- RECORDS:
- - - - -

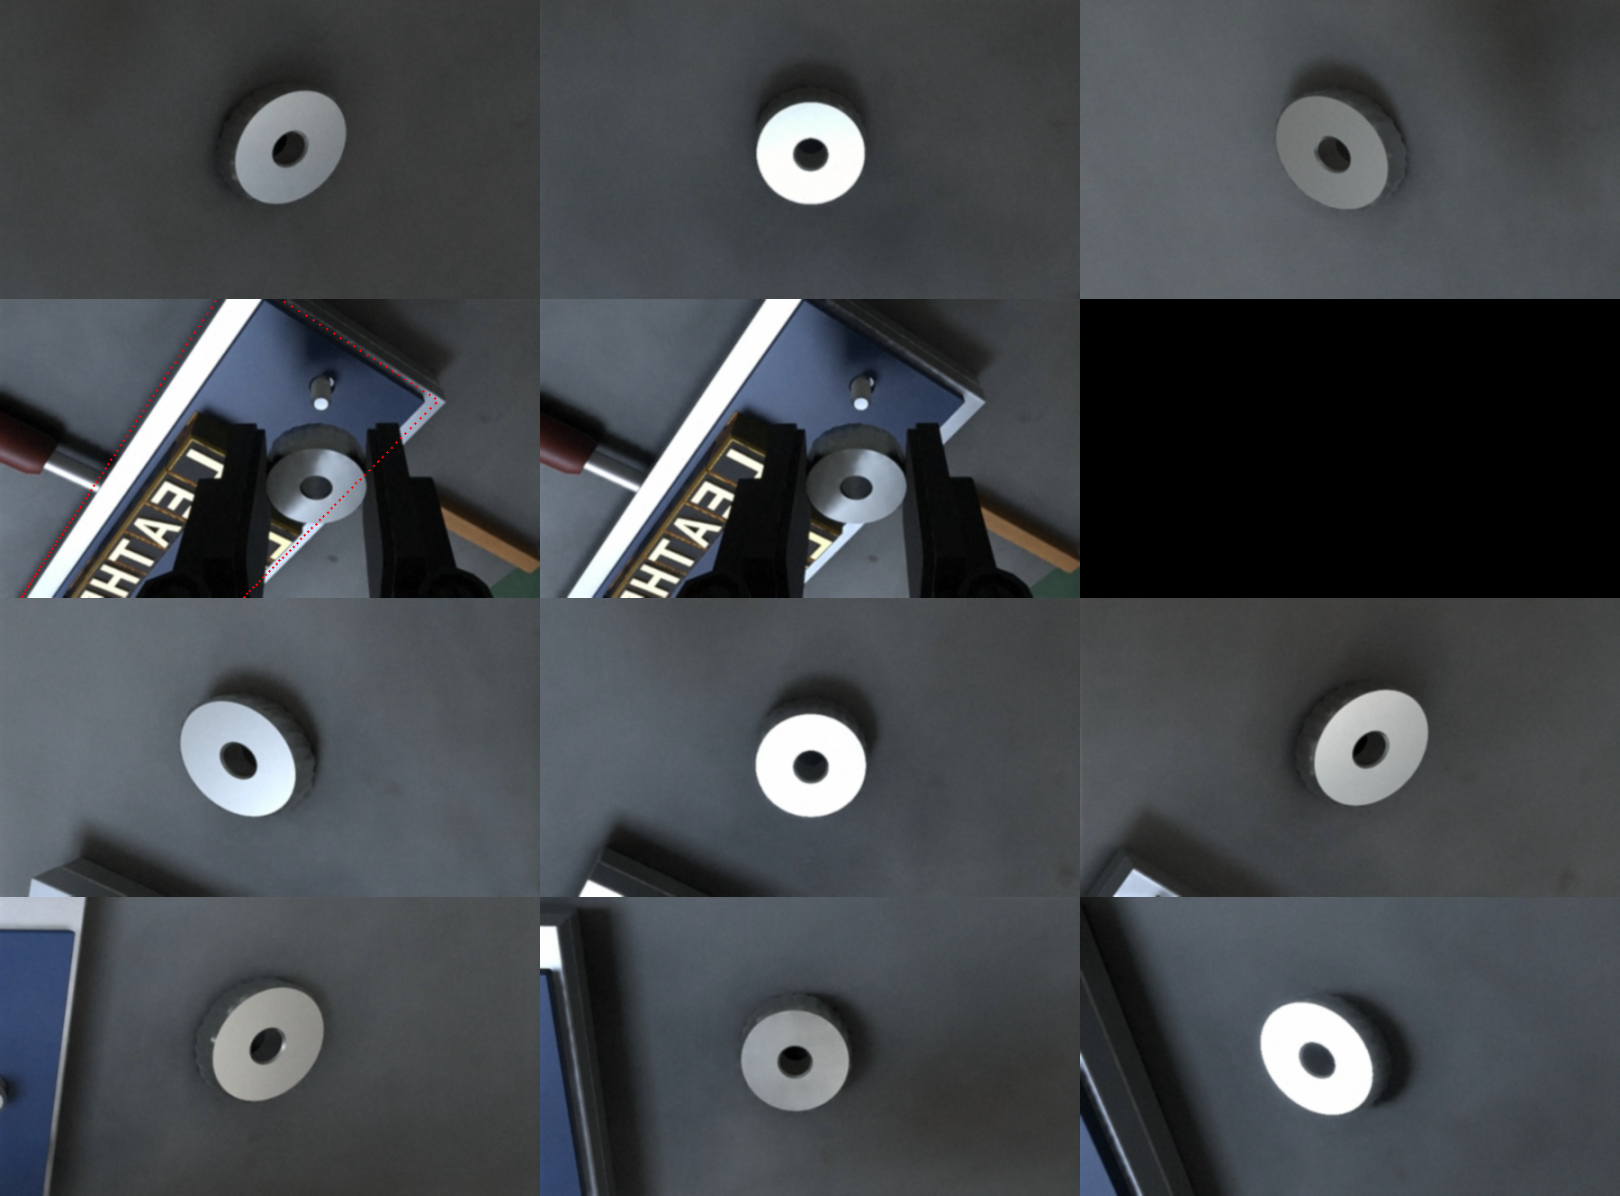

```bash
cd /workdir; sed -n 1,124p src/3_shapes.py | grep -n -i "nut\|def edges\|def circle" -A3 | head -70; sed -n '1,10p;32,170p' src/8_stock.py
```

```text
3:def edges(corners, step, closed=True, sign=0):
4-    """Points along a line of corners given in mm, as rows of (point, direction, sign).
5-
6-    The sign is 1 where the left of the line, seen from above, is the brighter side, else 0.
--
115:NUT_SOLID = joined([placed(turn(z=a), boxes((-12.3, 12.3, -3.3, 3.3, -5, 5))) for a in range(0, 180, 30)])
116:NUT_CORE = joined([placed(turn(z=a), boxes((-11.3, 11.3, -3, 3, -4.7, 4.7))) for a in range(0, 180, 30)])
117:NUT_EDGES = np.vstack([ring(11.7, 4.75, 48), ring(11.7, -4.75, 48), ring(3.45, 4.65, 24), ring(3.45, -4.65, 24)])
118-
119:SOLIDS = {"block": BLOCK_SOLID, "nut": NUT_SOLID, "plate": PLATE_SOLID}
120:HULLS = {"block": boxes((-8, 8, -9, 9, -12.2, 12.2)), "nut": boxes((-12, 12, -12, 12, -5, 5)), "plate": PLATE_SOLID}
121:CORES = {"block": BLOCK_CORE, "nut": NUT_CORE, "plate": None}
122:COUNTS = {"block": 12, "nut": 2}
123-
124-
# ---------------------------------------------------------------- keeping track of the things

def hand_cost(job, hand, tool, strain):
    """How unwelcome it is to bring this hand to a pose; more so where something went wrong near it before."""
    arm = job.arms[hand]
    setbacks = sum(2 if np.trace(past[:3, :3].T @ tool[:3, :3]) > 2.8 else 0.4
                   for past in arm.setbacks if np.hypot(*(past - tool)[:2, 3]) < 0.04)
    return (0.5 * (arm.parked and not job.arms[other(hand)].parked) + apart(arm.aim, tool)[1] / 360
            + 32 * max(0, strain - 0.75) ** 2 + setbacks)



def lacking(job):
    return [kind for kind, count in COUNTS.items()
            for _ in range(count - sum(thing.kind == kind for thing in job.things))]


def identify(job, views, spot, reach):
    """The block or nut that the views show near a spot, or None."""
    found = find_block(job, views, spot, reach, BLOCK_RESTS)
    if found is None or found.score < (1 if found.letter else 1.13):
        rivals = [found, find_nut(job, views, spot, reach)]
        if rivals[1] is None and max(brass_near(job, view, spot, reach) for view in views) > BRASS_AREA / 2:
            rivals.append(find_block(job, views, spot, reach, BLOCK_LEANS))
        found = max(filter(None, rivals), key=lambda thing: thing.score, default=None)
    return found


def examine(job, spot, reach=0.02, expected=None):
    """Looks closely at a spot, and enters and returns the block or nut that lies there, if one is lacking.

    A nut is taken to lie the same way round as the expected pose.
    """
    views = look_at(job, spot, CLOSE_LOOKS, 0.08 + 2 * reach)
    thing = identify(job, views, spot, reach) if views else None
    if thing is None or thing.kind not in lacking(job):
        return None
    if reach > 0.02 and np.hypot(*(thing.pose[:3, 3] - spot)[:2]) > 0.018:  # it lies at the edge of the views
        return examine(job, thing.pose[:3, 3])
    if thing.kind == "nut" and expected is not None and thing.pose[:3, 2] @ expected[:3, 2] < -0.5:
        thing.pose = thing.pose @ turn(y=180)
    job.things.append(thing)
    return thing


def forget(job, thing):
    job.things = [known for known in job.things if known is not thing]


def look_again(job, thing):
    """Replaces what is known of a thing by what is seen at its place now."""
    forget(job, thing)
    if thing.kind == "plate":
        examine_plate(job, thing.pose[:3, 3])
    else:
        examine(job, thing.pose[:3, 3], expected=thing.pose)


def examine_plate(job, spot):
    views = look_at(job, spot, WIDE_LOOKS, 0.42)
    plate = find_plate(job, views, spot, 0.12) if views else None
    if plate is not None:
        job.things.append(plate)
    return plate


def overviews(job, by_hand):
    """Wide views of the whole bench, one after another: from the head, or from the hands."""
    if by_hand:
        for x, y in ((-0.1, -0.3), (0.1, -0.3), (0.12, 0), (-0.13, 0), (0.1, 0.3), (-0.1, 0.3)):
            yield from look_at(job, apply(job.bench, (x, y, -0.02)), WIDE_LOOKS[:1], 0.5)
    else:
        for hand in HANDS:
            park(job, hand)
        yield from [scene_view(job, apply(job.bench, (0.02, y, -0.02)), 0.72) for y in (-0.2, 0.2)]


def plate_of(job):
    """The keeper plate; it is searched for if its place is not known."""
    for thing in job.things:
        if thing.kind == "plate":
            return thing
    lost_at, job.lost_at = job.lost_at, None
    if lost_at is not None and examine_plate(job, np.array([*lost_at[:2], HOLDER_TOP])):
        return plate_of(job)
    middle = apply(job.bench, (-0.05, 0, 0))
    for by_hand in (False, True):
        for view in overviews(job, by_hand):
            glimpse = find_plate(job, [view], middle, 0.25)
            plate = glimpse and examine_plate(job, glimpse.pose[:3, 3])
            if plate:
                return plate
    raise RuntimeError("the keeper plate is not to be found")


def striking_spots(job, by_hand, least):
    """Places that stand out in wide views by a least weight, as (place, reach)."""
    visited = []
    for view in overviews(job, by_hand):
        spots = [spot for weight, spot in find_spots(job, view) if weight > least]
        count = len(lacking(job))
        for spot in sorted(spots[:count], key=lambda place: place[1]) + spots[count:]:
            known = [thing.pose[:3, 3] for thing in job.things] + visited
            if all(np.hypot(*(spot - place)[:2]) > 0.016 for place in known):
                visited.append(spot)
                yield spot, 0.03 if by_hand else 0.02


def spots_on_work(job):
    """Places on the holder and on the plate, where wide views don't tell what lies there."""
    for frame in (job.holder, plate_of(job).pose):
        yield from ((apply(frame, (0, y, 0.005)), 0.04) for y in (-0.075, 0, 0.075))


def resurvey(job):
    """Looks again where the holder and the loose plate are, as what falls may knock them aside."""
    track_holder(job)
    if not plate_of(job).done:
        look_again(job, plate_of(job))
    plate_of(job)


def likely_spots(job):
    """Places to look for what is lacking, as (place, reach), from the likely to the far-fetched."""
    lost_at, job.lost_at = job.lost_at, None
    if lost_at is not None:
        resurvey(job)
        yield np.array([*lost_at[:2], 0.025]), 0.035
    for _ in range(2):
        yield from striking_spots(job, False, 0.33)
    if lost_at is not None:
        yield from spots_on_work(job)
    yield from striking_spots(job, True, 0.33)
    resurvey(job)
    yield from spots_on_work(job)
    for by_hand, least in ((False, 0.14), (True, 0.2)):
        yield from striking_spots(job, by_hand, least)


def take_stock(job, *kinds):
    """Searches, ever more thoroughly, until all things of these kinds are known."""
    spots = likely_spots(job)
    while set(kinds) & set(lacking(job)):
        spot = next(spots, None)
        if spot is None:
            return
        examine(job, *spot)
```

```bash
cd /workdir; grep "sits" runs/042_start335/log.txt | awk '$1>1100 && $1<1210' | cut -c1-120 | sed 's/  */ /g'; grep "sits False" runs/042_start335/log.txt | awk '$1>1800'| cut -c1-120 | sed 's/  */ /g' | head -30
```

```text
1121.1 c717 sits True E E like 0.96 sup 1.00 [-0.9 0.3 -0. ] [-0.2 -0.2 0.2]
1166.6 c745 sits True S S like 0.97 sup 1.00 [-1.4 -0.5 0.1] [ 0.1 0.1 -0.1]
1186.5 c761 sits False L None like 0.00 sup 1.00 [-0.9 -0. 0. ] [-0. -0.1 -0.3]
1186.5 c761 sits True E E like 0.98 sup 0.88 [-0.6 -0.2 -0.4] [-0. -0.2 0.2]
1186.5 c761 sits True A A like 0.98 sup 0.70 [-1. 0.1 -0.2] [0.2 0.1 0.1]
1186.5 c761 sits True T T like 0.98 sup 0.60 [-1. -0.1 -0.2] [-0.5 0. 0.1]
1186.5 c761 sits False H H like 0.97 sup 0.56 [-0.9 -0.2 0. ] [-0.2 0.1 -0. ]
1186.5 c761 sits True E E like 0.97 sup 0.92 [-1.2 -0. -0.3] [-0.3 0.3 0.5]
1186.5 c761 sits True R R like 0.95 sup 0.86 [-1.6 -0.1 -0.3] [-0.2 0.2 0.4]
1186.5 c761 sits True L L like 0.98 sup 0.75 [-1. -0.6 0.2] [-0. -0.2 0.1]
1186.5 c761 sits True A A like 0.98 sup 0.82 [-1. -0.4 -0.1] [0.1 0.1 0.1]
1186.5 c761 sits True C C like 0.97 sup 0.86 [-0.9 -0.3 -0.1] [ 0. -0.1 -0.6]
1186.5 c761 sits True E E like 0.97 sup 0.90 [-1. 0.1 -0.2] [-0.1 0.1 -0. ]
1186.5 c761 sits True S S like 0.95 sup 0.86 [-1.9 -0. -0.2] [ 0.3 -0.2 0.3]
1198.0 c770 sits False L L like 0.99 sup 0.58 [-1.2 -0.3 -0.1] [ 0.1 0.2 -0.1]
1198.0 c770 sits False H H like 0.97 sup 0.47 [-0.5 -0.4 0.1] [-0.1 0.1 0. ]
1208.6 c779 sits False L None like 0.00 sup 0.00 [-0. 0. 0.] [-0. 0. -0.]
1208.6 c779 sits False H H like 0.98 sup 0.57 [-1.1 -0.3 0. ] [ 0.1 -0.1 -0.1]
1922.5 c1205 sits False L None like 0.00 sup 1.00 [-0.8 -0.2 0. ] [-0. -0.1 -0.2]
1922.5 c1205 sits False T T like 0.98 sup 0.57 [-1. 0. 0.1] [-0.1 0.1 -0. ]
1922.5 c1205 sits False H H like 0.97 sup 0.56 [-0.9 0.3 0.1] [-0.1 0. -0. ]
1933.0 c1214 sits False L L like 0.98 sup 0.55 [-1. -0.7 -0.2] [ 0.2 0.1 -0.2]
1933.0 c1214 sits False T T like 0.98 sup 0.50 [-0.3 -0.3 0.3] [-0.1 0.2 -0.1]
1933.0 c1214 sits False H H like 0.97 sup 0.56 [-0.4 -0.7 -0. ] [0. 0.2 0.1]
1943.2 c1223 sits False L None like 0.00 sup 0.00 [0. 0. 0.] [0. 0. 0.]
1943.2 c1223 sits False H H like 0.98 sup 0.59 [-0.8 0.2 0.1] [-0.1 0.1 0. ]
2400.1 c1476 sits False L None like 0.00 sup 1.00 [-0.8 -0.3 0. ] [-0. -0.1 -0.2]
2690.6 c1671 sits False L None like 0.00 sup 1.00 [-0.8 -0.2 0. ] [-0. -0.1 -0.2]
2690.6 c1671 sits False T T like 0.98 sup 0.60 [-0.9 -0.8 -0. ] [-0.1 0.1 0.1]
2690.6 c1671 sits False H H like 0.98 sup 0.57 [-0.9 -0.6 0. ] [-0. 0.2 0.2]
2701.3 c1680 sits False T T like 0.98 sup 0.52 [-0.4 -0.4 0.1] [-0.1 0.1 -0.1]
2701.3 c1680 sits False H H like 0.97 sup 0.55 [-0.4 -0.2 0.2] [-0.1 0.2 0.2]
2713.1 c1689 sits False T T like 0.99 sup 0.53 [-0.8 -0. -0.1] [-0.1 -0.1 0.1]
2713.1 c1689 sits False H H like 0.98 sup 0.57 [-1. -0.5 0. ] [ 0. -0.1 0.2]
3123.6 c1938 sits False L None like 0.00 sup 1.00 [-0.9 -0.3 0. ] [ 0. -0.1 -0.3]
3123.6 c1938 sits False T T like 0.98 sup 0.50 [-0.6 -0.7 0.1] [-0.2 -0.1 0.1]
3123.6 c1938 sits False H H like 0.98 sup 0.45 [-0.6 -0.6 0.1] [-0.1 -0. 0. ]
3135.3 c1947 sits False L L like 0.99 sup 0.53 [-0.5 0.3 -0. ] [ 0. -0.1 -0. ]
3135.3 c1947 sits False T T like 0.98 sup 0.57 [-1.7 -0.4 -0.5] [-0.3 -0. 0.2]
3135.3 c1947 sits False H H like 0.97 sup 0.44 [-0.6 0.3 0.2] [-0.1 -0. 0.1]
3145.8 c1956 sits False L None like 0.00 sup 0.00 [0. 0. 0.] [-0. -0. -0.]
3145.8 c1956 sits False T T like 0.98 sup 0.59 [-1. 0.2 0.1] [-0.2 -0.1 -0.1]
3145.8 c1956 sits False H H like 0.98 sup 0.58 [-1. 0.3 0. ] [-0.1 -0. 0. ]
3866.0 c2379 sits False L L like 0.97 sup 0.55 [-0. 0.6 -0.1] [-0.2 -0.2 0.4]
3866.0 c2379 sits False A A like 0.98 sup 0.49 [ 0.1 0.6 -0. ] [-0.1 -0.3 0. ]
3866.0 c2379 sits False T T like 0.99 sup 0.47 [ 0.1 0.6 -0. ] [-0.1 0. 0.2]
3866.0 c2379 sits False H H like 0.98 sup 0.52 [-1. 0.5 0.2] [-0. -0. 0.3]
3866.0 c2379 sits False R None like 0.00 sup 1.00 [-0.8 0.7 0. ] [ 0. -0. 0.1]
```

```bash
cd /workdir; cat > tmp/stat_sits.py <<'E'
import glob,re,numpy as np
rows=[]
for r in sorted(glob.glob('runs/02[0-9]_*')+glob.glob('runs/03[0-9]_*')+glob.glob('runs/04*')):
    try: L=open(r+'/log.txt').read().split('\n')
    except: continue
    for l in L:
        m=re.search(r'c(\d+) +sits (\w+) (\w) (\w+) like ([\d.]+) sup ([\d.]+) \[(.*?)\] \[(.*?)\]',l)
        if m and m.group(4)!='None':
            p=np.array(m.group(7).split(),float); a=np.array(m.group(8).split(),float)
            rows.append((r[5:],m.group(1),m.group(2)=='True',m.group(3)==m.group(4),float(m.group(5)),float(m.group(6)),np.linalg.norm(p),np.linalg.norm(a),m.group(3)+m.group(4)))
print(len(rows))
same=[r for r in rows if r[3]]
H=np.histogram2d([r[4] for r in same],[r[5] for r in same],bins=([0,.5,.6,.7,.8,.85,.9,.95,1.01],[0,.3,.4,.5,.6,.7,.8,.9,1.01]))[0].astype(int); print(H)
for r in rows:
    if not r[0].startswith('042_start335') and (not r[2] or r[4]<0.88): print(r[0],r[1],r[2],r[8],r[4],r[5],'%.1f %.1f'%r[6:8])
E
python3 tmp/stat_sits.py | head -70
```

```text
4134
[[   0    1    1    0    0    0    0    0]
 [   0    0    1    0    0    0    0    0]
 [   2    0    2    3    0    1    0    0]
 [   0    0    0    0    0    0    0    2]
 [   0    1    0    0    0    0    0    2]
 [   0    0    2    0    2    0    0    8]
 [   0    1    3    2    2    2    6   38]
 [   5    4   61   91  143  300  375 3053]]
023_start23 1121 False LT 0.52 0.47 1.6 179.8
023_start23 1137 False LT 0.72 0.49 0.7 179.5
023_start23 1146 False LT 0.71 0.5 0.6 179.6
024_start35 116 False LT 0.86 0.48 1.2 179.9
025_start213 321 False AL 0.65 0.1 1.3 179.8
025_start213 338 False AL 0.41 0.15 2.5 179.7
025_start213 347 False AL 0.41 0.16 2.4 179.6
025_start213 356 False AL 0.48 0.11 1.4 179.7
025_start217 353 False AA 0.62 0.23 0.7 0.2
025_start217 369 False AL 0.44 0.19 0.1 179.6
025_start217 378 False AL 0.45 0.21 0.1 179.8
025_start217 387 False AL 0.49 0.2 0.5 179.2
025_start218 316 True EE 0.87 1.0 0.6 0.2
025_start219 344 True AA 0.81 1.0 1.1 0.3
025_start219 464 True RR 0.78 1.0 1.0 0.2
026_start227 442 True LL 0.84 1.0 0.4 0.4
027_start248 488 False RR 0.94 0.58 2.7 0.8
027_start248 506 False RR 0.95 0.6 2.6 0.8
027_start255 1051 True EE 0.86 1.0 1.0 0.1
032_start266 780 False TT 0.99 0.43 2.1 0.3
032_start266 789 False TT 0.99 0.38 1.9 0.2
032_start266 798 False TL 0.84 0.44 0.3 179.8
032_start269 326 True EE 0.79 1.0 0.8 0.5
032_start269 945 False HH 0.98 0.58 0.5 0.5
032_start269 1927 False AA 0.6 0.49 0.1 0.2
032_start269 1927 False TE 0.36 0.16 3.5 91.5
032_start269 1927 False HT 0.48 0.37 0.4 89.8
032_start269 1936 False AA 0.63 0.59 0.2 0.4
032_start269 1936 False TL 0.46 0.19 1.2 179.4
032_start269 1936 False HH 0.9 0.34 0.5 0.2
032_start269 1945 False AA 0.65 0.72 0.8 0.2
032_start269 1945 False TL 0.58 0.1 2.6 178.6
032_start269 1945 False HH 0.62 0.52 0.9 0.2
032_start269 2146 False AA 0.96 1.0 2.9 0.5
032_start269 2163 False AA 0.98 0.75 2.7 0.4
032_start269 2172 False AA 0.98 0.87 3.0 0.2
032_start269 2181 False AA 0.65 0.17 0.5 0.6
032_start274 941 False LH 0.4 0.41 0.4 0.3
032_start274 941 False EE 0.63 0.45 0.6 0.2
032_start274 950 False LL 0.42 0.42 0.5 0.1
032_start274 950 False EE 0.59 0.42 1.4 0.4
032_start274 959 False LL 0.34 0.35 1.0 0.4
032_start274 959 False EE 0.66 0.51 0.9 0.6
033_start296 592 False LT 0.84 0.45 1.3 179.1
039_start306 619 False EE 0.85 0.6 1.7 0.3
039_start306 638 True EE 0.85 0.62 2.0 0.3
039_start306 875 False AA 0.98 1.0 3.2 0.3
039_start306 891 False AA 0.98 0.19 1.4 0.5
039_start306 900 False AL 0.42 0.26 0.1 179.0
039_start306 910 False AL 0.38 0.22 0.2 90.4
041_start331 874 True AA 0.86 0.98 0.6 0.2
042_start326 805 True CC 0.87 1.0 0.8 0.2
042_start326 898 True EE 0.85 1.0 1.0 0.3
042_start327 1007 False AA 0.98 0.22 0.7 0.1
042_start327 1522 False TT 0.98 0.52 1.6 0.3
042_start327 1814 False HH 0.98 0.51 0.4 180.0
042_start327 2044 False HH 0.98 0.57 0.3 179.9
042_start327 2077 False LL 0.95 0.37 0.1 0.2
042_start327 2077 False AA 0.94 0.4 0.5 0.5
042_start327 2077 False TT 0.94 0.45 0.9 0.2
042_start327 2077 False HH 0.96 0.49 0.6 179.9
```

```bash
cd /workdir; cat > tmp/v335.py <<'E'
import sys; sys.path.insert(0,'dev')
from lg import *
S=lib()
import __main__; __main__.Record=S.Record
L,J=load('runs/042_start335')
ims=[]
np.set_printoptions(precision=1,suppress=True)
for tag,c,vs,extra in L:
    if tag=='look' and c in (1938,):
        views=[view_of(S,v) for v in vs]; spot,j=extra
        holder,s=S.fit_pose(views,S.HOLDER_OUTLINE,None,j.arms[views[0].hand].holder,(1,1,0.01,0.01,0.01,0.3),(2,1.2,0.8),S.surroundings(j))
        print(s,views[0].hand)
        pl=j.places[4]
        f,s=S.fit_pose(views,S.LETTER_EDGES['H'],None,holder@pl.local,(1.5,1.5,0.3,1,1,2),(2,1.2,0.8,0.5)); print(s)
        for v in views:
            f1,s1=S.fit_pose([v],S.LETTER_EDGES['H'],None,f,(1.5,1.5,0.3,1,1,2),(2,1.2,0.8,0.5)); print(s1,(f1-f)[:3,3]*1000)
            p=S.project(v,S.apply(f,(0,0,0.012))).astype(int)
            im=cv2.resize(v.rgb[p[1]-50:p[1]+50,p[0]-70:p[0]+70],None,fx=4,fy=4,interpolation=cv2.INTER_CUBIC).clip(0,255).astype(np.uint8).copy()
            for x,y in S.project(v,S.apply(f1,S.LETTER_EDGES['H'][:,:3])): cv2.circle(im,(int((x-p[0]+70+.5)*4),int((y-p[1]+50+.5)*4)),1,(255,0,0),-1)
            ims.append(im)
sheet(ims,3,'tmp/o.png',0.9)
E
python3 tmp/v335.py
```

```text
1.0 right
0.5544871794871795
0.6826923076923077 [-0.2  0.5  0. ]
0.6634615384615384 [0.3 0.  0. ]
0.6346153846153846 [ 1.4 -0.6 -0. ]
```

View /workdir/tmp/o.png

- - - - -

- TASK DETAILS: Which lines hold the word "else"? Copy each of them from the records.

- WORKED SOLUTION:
6-    The sign is 1 where the left of the line, seen from above, is the brighter side, else 0.
    setbacks = sum(2 if np.trace(past[:3, :3].T @ tool[:3, :3]) > 2.8 else 0.4
    if found is None or found.score < (1 if found.letter else 1.13):
    thing = identify(job, views, spot, reach) if views else None
    else:
    plate = find_plate(job, views, spot, 0.12) if views else None
    else:
                yield spot, 0.03 if by_hand else 0.02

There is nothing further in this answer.